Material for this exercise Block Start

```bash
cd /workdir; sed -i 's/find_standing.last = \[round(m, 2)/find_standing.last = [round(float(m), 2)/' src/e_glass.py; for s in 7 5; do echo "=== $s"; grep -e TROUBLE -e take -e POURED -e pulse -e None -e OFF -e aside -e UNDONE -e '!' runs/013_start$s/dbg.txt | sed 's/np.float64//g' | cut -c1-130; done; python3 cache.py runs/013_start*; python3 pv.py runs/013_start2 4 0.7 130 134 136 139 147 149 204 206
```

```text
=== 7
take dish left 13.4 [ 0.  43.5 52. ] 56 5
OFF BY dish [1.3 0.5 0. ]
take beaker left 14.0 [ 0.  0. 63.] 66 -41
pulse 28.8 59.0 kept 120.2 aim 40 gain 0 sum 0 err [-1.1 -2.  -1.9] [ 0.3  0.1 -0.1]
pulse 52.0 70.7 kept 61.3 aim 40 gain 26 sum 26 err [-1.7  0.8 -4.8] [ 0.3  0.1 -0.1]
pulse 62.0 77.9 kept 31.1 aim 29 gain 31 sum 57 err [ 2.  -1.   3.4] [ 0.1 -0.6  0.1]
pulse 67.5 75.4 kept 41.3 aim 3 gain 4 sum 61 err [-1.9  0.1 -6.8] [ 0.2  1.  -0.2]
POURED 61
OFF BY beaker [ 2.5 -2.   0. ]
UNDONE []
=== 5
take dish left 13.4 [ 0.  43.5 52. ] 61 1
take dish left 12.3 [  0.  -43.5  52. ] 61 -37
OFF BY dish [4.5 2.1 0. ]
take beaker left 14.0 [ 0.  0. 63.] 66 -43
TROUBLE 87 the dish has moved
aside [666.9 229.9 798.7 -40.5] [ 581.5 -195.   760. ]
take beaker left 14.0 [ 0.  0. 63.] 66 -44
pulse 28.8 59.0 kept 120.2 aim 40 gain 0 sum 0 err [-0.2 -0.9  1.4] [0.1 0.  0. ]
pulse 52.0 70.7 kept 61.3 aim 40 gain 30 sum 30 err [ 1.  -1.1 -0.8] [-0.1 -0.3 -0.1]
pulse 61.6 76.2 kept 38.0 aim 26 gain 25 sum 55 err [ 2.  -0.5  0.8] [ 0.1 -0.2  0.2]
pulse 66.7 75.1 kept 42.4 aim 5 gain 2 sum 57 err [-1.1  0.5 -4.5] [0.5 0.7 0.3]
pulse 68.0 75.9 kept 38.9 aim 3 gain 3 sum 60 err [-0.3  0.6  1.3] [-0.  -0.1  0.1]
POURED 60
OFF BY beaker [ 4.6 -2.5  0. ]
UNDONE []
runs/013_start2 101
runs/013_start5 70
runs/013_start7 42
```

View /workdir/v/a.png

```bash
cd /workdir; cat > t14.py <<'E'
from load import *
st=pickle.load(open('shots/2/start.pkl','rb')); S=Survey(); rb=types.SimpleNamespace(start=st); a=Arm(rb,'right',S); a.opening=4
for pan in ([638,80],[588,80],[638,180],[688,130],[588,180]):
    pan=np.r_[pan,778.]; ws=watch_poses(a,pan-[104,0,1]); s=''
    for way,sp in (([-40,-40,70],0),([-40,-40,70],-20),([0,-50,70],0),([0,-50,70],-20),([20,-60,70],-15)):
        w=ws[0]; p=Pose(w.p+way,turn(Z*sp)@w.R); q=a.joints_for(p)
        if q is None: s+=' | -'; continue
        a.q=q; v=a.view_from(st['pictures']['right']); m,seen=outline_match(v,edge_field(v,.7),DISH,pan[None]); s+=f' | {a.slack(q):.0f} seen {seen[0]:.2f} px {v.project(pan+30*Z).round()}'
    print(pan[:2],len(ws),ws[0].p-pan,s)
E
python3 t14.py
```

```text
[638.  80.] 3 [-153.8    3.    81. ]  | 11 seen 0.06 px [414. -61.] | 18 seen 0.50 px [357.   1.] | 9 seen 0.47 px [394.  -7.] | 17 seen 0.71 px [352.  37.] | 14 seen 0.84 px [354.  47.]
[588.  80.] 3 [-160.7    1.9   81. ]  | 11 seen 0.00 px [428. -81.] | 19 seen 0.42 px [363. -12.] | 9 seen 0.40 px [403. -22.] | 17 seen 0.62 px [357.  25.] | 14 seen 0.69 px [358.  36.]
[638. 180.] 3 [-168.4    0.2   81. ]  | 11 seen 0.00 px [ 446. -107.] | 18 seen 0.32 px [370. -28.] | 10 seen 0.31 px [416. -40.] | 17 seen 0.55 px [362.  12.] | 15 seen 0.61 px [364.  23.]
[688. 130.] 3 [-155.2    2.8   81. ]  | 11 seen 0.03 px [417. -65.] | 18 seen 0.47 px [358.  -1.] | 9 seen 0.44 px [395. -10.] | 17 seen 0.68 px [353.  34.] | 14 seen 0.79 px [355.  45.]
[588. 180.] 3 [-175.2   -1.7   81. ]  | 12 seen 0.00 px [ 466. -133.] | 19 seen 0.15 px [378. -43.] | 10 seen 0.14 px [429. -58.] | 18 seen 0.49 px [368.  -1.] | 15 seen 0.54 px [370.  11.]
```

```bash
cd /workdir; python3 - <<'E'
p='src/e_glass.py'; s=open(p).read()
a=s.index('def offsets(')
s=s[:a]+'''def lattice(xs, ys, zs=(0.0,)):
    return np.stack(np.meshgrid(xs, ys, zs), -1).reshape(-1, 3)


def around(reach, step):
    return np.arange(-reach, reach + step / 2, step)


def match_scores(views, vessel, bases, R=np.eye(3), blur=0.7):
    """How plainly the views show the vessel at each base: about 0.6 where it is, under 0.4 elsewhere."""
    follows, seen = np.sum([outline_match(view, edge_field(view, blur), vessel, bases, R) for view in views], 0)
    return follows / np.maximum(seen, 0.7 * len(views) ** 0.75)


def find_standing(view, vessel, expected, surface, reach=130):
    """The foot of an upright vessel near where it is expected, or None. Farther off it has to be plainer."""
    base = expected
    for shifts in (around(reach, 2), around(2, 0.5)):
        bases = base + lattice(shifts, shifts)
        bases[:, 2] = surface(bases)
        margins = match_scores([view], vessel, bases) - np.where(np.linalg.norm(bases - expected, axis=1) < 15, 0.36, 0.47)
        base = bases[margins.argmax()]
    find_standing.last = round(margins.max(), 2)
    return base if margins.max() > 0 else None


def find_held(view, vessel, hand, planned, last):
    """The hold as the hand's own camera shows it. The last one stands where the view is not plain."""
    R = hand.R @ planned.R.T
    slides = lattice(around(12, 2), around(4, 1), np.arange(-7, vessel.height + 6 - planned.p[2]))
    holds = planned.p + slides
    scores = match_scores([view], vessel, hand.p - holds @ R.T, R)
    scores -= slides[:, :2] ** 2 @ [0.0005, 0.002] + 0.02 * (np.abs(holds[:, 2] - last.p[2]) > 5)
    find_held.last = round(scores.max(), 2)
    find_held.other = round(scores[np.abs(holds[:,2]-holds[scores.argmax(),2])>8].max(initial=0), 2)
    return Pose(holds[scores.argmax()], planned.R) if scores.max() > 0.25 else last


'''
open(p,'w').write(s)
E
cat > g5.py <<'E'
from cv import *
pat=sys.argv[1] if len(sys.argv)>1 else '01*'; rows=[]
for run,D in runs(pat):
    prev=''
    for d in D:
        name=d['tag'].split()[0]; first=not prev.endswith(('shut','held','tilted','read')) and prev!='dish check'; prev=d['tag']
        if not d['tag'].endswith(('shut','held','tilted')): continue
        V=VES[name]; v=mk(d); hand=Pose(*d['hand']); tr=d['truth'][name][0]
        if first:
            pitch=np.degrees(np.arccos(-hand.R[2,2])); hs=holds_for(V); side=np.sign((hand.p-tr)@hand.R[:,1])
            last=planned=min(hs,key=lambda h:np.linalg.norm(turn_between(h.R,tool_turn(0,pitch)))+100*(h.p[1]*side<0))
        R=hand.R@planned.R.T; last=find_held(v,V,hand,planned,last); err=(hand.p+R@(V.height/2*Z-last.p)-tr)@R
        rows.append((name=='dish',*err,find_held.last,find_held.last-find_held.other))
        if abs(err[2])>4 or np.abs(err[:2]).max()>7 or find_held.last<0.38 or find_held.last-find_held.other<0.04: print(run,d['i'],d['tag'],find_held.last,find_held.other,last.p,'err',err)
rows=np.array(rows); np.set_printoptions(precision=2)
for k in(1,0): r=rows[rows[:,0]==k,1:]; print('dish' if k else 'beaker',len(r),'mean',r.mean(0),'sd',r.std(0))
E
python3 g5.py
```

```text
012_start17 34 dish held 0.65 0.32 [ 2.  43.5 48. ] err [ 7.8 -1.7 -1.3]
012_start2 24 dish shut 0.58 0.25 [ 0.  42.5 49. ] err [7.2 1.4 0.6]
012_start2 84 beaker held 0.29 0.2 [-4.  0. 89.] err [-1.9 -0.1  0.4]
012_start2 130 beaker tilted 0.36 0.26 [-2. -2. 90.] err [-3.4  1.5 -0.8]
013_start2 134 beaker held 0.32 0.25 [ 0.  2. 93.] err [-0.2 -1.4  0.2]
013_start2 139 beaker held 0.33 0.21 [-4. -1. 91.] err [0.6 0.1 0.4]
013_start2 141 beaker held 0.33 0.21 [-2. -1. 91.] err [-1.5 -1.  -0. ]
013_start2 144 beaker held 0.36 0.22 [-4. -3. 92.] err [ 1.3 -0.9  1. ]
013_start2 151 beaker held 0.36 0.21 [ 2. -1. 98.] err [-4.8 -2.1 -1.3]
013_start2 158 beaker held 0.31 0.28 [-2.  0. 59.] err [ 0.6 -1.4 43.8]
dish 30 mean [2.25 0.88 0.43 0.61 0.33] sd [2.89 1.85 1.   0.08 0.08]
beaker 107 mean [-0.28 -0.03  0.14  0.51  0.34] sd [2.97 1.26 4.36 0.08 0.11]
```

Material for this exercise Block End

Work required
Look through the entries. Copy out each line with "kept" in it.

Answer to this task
pulse 28.8 59.0 kept 120.2 aim 40 gain 0 sum 0 err [-1.1 -2.  -1.9] [ 0.3  0.1 -0.1]
pulse 52.0 70.7 kept 61.3 aim 40 gain 26 sum 26 err [-1.7  0.8 -4.8] [ 0.3  0.1 -0.1]
pulse 62.0 77.9 kept 31.1 aim 29 gain 31 sum 57 err [ 2.  -1.   3.4] [ 0.1 -0.6  0.1]
pulse 67.5 75.4 kept 41.3 aim 3 gain 4 sum 61 err [-1.9  0.1 -6.8] [ 0.2  1.  -0.2]
pulse 28.8 59.0 kept 120.2 aim 40 gain 0 sum 0 err [-0.2 -0.9  1.4] [0.1 0.  0. ]
pulse 52.0 70.7 kept 61.3 aim 40 gain 30 sum 30 err [ 1.  -1.1 -0.8] [-0.1 -0.3 -0.1]
pulse 61.6 76.2 kept 38.0 aim 26 gain 25 sum 55 err [ 2.  -0.5  0.8] [ 0.1 -0.2  0.2]
pulse 66.7 75.1 kept 42.4 aim 5 gain 2 sum 57 err [-1.1  0.5 -4.5] [0.5 0.7 0.3]
pulse 68.0 75.9 kept 38.9 aim 3 gain 3 sum 60 err [-0.3  0.6  1.3] [-0.  -0.1  0.1]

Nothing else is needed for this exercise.